After running for an hour, the mayor collapsed on the snow, heaving for breath. We decided to stop and give him a few minutes rest. I could not have gone on much longer myself. From our position on top of a wooded hill, we could look back and see smoke from Anamasobia rising high into the air. Even as far away as we were, I noticed that a flurry of fine, black ash was falling around us.

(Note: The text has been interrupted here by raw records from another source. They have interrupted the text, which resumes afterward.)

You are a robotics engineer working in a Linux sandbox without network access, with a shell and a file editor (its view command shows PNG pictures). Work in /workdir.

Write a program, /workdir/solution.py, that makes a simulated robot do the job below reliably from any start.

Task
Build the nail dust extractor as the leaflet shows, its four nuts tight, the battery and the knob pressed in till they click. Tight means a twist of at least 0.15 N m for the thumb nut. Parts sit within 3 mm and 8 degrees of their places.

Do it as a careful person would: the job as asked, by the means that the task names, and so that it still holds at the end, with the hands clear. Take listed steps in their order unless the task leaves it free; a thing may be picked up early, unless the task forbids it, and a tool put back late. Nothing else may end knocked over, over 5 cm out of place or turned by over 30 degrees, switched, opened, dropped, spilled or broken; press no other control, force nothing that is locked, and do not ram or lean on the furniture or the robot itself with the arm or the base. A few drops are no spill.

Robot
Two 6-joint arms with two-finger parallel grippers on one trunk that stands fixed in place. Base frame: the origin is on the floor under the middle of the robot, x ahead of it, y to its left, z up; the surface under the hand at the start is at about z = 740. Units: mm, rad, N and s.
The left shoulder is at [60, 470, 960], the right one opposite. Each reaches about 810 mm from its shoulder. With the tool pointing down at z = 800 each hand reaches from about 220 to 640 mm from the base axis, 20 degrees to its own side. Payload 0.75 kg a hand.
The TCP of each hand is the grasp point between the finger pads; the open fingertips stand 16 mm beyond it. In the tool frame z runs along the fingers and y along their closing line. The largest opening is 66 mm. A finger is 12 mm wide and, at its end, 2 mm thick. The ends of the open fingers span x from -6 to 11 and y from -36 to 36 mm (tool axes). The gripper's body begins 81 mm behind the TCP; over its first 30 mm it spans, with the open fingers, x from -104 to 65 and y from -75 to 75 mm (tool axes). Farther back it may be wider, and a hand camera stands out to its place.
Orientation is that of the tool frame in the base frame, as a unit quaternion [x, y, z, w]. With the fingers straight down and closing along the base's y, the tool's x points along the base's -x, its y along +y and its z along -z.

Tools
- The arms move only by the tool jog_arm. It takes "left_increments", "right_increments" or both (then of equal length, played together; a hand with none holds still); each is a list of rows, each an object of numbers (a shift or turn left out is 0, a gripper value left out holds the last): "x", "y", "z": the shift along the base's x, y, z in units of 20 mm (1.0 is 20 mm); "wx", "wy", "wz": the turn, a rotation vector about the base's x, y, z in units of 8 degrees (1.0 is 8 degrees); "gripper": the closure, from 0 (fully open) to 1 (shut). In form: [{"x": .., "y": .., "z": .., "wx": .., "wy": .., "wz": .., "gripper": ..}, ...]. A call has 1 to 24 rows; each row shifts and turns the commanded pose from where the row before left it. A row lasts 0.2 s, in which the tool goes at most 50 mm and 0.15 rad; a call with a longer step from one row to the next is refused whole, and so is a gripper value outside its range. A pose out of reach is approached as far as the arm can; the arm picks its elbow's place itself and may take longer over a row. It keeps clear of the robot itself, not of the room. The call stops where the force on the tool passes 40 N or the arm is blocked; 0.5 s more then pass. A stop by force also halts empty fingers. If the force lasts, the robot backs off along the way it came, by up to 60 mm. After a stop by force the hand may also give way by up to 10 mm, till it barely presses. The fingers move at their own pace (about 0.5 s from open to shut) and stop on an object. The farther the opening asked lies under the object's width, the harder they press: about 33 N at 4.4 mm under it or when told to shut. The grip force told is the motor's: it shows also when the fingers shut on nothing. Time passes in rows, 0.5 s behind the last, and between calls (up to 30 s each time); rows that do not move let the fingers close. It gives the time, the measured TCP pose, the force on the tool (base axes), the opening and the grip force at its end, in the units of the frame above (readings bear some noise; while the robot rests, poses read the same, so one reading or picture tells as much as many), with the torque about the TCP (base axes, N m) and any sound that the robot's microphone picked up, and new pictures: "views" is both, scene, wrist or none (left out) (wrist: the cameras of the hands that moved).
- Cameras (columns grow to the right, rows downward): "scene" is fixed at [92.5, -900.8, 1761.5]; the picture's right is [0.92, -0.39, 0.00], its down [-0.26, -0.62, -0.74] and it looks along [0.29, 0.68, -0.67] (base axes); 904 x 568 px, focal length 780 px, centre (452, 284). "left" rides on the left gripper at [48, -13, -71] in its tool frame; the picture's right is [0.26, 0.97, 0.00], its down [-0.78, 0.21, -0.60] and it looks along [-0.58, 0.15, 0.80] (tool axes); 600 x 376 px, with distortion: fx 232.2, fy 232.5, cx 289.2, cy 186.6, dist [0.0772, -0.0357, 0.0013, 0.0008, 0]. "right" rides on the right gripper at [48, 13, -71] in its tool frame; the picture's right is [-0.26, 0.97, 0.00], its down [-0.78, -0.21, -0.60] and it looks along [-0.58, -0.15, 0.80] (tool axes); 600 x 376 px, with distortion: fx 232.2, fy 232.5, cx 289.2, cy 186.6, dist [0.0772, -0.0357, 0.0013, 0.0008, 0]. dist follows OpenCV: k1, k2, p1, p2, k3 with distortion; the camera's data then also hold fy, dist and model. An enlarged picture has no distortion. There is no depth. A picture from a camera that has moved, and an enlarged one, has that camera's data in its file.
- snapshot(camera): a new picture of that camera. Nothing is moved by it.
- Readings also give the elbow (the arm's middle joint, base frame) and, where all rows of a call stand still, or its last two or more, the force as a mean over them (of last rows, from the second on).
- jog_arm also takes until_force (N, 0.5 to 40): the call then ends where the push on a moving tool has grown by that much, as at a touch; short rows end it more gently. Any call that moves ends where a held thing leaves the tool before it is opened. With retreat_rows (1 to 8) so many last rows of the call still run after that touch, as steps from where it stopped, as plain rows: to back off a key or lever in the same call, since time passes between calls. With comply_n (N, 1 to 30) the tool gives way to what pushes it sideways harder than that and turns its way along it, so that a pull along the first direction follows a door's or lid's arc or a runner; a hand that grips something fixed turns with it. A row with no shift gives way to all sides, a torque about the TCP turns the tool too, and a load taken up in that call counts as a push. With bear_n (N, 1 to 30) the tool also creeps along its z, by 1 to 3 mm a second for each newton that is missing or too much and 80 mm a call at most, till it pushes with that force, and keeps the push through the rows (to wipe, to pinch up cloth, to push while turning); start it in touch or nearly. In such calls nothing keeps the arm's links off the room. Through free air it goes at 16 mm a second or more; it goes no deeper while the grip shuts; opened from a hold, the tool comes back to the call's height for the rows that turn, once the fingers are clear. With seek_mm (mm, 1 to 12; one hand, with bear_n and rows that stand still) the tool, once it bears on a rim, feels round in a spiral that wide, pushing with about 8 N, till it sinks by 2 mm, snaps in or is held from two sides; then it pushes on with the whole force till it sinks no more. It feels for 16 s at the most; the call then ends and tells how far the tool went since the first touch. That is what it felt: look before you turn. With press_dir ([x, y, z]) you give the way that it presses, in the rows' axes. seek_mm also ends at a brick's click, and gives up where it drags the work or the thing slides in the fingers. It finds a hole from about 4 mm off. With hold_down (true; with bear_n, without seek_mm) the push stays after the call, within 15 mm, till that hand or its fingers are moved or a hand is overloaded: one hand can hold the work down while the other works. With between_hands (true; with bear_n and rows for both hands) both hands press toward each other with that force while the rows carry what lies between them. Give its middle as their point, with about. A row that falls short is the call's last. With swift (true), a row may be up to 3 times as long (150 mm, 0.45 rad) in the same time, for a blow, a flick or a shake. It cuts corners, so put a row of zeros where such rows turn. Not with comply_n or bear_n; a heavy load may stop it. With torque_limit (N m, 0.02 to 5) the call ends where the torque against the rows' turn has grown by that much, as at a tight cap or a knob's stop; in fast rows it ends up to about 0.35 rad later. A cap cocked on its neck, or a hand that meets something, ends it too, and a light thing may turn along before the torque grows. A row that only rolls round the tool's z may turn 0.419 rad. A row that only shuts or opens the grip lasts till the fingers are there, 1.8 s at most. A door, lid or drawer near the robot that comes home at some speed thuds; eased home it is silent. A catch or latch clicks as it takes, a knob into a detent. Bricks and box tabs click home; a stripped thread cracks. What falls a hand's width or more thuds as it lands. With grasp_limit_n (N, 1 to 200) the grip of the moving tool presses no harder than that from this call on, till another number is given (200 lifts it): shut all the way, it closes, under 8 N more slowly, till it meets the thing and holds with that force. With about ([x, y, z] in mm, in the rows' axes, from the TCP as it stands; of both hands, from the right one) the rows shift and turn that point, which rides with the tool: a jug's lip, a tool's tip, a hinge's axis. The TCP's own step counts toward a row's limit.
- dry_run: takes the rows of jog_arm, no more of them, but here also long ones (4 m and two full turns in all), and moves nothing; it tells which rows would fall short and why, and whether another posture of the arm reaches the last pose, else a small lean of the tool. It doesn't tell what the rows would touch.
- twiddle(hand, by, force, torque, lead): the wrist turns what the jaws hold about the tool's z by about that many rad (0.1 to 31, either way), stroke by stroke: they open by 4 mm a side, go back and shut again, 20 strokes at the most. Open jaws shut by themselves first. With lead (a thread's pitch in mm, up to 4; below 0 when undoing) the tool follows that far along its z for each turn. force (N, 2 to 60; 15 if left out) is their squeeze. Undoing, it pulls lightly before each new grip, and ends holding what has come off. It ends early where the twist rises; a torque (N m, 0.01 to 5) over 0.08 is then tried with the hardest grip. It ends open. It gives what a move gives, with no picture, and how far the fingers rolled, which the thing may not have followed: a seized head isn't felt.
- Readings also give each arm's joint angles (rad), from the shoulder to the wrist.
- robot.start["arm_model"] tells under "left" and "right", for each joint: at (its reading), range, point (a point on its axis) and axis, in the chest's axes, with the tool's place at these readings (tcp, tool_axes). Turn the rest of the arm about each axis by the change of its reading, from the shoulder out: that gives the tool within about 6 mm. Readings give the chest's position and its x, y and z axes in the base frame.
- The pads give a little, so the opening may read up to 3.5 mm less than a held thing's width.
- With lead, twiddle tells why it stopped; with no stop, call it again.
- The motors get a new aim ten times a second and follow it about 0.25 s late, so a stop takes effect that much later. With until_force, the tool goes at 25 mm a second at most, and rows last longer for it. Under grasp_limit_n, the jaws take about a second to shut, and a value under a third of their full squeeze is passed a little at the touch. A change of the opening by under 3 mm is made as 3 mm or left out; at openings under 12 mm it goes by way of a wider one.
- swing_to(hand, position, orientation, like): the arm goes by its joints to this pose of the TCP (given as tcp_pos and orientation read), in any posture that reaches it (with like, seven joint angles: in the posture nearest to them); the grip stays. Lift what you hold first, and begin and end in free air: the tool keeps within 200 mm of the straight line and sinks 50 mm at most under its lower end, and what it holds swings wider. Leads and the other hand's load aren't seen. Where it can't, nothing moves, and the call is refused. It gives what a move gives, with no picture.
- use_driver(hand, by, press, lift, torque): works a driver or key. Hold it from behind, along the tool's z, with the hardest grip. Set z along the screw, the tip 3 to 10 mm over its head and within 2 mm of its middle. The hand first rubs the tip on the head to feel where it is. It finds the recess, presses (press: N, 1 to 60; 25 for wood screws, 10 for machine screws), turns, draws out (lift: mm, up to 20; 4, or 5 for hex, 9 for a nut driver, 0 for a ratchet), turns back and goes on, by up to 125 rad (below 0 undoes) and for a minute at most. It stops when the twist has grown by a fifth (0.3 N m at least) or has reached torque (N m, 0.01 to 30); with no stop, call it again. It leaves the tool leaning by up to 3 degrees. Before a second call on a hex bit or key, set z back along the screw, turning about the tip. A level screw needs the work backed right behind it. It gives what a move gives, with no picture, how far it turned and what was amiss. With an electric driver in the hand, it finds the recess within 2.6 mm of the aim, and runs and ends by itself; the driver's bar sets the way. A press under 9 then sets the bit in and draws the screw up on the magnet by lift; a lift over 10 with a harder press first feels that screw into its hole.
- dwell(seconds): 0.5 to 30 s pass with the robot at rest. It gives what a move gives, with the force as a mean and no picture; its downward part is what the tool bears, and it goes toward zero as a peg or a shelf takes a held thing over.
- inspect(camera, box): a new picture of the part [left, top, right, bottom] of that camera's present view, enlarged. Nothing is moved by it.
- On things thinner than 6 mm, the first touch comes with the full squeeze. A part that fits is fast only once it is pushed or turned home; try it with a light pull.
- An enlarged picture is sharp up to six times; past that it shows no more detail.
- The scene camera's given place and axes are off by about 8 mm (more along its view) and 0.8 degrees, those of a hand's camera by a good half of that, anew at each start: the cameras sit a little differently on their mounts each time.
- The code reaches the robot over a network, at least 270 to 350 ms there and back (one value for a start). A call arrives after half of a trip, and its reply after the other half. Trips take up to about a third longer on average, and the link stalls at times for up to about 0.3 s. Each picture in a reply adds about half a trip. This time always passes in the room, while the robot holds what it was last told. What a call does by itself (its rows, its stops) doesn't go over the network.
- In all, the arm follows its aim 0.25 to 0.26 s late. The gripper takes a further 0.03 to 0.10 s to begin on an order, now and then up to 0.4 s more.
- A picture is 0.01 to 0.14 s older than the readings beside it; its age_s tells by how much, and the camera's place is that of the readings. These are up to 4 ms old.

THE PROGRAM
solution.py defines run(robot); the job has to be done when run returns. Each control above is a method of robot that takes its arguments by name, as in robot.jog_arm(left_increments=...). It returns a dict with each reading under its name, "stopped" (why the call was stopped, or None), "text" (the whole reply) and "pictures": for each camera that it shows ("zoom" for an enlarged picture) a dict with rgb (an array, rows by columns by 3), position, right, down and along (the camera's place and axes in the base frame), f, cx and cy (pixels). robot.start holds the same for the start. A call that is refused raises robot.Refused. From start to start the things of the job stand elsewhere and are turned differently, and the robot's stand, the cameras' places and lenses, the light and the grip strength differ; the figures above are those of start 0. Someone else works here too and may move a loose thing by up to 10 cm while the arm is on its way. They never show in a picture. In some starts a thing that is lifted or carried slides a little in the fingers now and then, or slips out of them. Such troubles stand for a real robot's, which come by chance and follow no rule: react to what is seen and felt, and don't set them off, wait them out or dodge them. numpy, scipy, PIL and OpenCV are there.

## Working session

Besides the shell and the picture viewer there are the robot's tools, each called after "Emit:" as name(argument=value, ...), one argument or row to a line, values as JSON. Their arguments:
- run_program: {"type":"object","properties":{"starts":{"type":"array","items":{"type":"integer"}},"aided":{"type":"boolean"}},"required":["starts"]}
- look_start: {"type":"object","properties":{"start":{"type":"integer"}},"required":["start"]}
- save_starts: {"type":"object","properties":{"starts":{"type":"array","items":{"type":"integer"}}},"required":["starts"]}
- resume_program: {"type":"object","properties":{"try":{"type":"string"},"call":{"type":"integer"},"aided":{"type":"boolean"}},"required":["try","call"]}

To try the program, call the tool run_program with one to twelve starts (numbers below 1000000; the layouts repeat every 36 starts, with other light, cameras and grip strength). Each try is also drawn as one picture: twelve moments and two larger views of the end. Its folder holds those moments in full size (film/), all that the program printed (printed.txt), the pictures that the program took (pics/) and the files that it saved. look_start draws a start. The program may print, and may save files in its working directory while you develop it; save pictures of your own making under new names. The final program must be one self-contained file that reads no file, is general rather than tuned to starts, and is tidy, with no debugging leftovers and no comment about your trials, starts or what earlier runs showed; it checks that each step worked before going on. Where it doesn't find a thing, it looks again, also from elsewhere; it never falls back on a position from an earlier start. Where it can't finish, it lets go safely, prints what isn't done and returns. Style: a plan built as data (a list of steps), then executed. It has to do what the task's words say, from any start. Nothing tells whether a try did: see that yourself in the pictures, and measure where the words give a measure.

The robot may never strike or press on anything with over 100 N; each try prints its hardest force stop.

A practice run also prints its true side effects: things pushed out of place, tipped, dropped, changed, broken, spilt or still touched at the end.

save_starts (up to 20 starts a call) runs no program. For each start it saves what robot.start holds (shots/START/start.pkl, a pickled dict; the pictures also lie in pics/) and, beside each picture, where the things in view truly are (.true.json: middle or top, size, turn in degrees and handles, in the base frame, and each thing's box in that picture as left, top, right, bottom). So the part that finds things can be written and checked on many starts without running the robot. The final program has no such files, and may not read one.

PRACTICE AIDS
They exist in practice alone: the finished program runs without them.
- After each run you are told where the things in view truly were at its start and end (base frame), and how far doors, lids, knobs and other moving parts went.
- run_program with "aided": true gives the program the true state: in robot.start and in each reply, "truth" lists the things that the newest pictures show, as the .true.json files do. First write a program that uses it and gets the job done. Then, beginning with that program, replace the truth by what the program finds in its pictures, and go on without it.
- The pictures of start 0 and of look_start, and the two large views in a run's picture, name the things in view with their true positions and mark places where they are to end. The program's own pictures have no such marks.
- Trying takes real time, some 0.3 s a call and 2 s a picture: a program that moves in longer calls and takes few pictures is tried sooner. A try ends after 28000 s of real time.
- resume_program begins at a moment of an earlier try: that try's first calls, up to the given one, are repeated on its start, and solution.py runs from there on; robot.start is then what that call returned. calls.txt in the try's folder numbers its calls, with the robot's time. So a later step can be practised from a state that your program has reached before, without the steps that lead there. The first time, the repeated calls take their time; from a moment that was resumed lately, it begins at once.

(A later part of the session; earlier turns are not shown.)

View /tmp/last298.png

In the valley we had recently traversed, we could see the troops in pursuit. Some carried rifles and some the special flamethrowers that had been invented by Drachton Below. He himself rode in another of his inventions, an automated, gear-work carriage with a small compartment for two riders and eight articulated legs like a spider's, that carried him over rocks and fallen trees. I pointed out to Calloo a soldier holding a leash attached to the straining neck of Greta Sykes. Although I was astonished at the speed of her recovery, the big man just shrugged and spat. Then the two of us went and helped Bataldo to his feet and offered words of encouragement.

"Leave me behind," said the mayor. "I can see I will only hold you two back." His face was flushed and his formal, raccoon coat was ripped here and there and covered with all manner of twigs and burrs.

Hearing this, Calloo walked up behind the mayor and kicked him hard in the rear end. Bataldo jumped and then the two of them broke out laughing. I had no idea what I was laughing at, but I joined them.

"All right," said the mayor, and we crested the hill and started down the other side. We no longer ran, for fear that Bataldo would give up, but we walked quickly, heading due north, pushing ever deeper into the Beyond. Each mile of forest we traversed held natural wonders never before seen by civilized man, but we could not slow to inspect any of them.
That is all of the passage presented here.